While there is a static death rate from untreated SARS-CoV-2 infections, doctors said that isn’t as relevant in the U.S. — where severe cases are treated and the quality of medical care is improving.
Doctors have learned more about when to place severe COVID-19 patients on ventilators, for example, and how to adjust settings over time to help them maintain lung function. The placement of patients facedown for long stretches while on ventilators has helped as well.
No known drug treatments existed at the start of the pandemic, but now doctors have a proven antiviral along with a steroid for hospitalized patients. Donor plasma from recovered COVID-19 patients holds promise as a therapy, too.
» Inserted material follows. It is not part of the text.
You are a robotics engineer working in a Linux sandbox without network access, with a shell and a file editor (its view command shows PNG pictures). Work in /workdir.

“What we have to offer today to people is completely different than what we had to offer to that very first patient who was in our ICU back in March,” said the U’s Schacker.
Death risks also vary regionally based on the diversity and chronic disease levels of populations. Regions with manageable case levels also can provide usual levels of monitoring and care to patients, whereas regions swarming with COVID-19 have to spread thin their medical resources.
Slowing the spread
The guiding premise of Gov. Tim Walz’s response to the pandemic in Minnesota — from the 51-day state lockdown in the spring to the mask mandate that took effect Saturday — has been to slow the virus to keep the pressure off hospitals and prevent any deaths due to lack of medical resources.
Osterholm said many regions in the U.S. have fallen off the “case cliff” this summer when their medical resources are stretched to the point that death risks increase. Minnesota was briefly on that ledge in May, he added, when hospitals were unable to maintain a 1-to-1 ratio of specially trained critical care nurses to COVID-19 patients in ICUs.
“When you have that happen, that’s when you start losing more patients,” he said. “So much of this isn’t about the virus itself. It’s about how we treat it, how we are able to respond.”
Health officials warn that those in a low-risk category for COVID-19 mortality still need to heed the risks of morbidity and lingering complications.
Hennepin Healthcare contributed findings from 150 patients to a national study looking at recovery rates after COVID-19 symptoms emerged. Published by the CDC on Friday, the study showed that 35% of patients who received only outpatient treatment had not returned to usual health two to three weeks after they were diagnosed. Among patients ages 18 to 34, about one-fifth still reported problems.
The trend has been noticeable in former COVID-19 patients coming back to the emergency room, said Prekker, a principal investigator of the research effort at Hennepin Healthcare.
“They’re just not better so they’re coming back asking for help with things like persistent muscle aches, fatigue, just no energy,” Prekker said, “and there are people who still have respiratory symptoms that linger afterward. Persistent cough is a big thing I’ve seen. Folks are concerned about going back to work when they’re still coughing.”